TGIF: 12 Things to Know About RI Politics + Media
Welcome back to my Friday column. Your thoughts and tips are always welcome at idonnis (at) ripr (org), and don't forget to follow me on Twitter. Here we go:
1. Brendan Doherty's decision not to run for governor next year is completely unsurprising. Doherty has some obvious attributes and he's well-respected from his lengthy tenure with the state police. Yet predicting the winner of next year's race for governor is a fool's gambit, and Doherty -- during a recent stop on Buddy Cianci's ABC6 Sunday show -- showed few signs of getting into campaign form. The former colonel's decision only solidifies close observers' earlier expectation that Cranston Mayor Allan Fung will carry the GOP banner next year.
2. Fung tells me Friday afternoon he still has no timetable for deciding on a run: "All I can tell you that [governor is] the only office that I'm taking a look at .... We're doing all the right things right now" to prepare should he decide to move forward.
3. Are old habits hard to shake at the Statehouse?

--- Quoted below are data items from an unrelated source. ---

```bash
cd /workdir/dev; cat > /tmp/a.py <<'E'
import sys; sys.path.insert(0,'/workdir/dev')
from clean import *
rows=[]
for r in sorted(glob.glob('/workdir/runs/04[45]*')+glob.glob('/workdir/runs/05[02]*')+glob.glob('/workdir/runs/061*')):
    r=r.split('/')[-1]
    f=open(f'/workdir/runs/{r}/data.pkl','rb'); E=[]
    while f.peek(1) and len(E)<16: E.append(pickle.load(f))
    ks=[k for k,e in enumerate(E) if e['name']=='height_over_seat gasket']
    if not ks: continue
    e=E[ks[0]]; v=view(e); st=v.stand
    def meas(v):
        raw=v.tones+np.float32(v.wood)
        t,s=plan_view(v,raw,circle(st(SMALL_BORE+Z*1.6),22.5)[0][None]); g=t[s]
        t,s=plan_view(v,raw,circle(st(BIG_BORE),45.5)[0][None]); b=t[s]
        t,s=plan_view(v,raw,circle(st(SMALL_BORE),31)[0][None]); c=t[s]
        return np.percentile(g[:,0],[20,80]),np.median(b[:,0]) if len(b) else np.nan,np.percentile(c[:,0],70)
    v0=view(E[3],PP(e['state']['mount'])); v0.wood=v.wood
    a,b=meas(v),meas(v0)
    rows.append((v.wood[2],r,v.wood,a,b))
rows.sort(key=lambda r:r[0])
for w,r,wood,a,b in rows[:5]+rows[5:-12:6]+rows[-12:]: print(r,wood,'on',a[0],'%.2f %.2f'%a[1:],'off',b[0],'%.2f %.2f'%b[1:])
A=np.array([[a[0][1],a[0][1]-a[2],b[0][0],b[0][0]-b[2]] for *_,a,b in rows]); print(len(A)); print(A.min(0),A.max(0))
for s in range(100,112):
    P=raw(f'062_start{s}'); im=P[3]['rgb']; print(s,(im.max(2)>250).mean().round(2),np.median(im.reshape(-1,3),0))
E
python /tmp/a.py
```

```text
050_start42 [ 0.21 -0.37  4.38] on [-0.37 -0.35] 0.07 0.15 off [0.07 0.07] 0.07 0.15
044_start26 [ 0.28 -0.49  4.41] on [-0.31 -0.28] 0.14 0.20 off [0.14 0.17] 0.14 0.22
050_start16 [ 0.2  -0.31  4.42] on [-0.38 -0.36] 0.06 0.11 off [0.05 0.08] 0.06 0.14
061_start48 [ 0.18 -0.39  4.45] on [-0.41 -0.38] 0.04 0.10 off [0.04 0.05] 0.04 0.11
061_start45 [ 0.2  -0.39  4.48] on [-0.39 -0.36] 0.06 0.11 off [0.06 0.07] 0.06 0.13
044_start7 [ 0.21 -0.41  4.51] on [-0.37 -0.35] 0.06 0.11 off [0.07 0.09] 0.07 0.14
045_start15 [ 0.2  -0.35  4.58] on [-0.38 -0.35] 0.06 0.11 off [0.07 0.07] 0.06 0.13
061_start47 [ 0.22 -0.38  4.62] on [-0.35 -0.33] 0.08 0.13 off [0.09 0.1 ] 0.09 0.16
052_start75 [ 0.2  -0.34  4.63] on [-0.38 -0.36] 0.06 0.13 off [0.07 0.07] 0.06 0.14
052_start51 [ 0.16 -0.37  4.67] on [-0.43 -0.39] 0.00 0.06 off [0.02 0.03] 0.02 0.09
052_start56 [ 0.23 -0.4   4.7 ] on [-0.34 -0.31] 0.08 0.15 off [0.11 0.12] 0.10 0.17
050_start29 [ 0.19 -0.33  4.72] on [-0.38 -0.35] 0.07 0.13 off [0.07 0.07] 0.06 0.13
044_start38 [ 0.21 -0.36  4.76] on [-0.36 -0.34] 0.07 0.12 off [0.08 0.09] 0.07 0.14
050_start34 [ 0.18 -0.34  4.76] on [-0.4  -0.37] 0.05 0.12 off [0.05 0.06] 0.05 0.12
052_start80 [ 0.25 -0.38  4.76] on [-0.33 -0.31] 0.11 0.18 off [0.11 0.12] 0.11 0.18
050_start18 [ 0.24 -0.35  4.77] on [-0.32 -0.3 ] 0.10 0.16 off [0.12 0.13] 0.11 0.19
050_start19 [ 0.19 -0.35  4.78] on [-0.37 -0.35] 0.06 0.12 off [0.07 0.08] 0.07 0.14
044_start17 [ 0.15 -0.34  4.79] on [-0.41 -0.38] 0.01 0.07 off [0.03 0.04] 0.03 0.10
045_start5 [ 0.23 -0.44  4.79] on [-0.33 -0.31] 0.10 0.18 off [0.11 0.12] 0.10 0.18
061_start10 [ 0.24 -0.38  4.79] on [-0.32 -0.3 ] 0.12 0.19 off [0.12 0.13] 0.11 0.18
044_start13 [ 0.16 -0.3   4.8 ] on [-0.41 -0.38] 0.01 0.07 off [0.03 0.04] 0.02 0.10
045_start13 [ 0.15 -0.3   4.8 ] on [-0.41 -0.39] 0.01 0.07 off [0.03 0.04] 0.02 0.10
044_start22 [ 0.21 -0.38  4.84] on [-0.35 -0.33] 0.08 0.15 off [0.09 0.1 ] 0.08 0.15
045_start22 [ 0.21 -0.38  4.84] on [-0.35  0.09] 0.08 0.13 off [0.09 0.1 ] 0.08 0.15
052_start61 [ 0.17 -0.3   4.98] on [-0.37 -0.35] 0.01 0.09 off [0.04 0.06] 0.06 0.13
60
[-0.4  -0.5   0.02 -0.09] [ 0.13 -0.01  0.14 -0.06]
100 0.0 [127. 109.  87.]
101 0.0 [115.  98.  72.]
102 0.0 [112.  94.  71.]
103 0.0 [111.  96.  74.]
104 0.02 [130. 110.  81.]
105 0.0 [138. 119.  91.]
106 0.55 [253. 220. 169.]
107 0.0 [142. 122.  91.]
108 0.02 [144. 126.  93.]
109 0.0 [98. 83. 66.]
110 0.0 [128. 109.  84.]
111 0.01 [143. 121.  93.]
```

Sure. But the General Assembly continues to offer some useful innovations, joining two dozen other states in offering bill-tracking through email notification.
4. House Speaker Gordon Fox says he's taking a wait-and-see approach on attempts to reduce the interest charged by payday lenders. That's different from the message he offered during a January interview when he called payday loans "a valid tool" for people with nowhere else to go. Asked if he still views it that way prior to Wednesday's House Finance Committee hearing on the subject, Fox said, "I'm not prepared to say I'd look at it as a valid tool or not .... I've not made my mind up. I've not heard from enough people ...."
5. Pointing to state revenues coming in $50 million below estimates, Fox poured cold water this week on the RI Center for Freedom & Prosperity's bold proposal to eliminate the state sales tax. The center responded by calling it "extremely disappointing that no political leader or major business group or chamber had the courage to stand with us .... The silence is deafening." Regardless of whether you support or oppose the "zero zero" concept, the center's outrage about Rhode Island's decades-long economic struggle is worthy of note: "As a tax-exempt organization, we are not allowed to 'lobby' in any large way. We have tried to educate dozens of statewide leaders and business organizations on this topic, yet none had the fortitude to show up at the hearing to support this major tax relief package. Where are the leaders or warriors who have the fortitude to fight a major battle like this?"
6. The attorney general office's in Rhode Island has a well-deserved reputation as a political land mine, because of the controversial issues that invariably wash up on the AG's desk. Patrick Lynch presided during the Station fire disaster, and Sheldon Whitehouse faced backlash over the deaths of Cornel Young Jr. and Jennifer Rivera. Yet Peter Kilmartin's tenure has been marked by the absence of a high-profile controversy. Asked during a taping Friday of WPRI/WNAC-TV's Newsmakers (airing May 26) about his greatest challenge in office, Kilmartin pointed to the more typical stuff of heavy caseloads and grisly criminal prosecutions.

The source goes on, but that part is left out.